FULL RECOMMENDATION
SECTION 12 (2), PROTECTED DISCLOSURES ACT, 2014 PARTIES : CPM IRELAND LIMITED (REPRESENTED BY PENINSULA BUSINESS SERVICES (IRELAND) LTD) - AND - NATASHA CALLAGHAN DIVISION : Chairman: Ms O'Donnell Employer Member: Ms Connolly Worker Member: Mr Hall |
1. Appeal of Adjudication Officer's Decision No. ADJ-00009657.
BACKGROUND:
2. The Claimant appealed the Decision of the Adjudication Officer to the Labour Court in accordance with Section 12(2) of the Protected Disclosures Act, 2014. A Labour Court hearing took place on 9th April, 2019. The following is the Determination of the Court:
DETERMINATION:
This is an appeal by Natasha Callaghan (the Complainant) against Decision ADJ-00009657 of an Adjudication Officer in her complaint against her past Employer CPM Ireland Limited (the Respondent). The complaint was made pursuant to the Protected Disclosures Act 2014 (the Act). The Adjudication Officer held that the complaint of penalisation was not well founded.
Background
The Complainant commenced employment with the Respondent on the 15th May 2017. The offer of employment was subject to, attendance at induction training, the provision of two verifiable references and the completion of a Driver Declaration form.
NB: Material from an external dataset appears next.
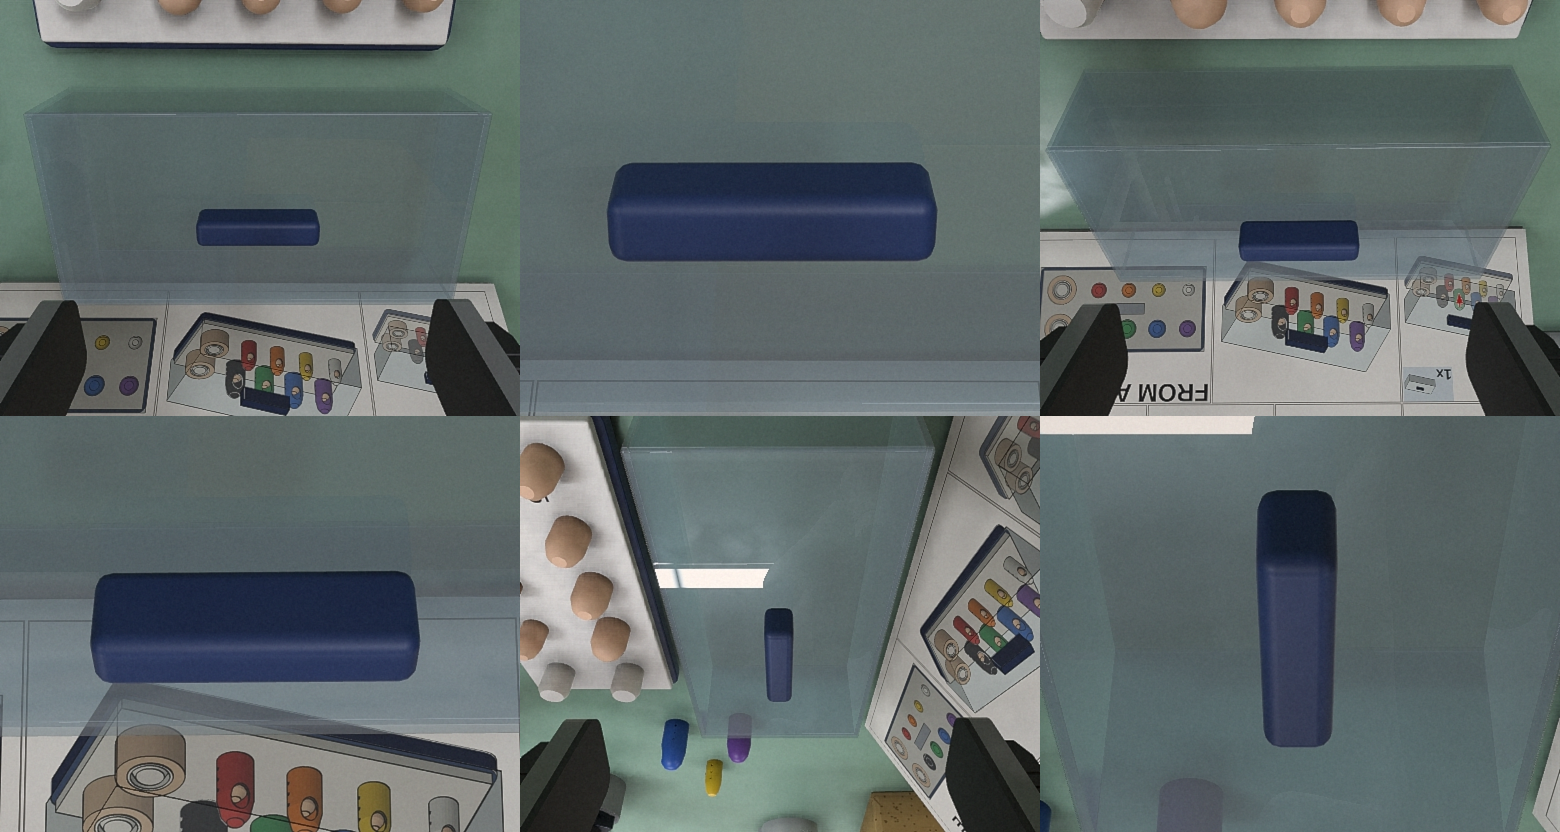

It is the complainant’s case that she made a protected disclosure on the 29th/ 30th May 2017 and that her employment was terminated on the 7th June 2017.
The Respondent disputes that a protected disclosure was made. It is their case that the offer of employment was withdrawn as issues had arisen in relation to the Driver Declaration form, the Complainant’s references and the fact that the Complainant was on unauthorised absences on the 6th and 7th June 2017.
Complainant’s case
The Complainant completed her training and was placed in the field working with another colleague from Monday the 22nd May 2017. While working with this colleague she noticed that some of the practises being followed were not in line with what had been outlined at the induction training. It is the Complainant’s case that she raised these issues verbally and then in writing with the National Sales Manager. It is the Complainant’s case that in passing on Friday the 27th May 2017 she mentioned to her co-worker that she had accumulated a number of penalty points on her driving license.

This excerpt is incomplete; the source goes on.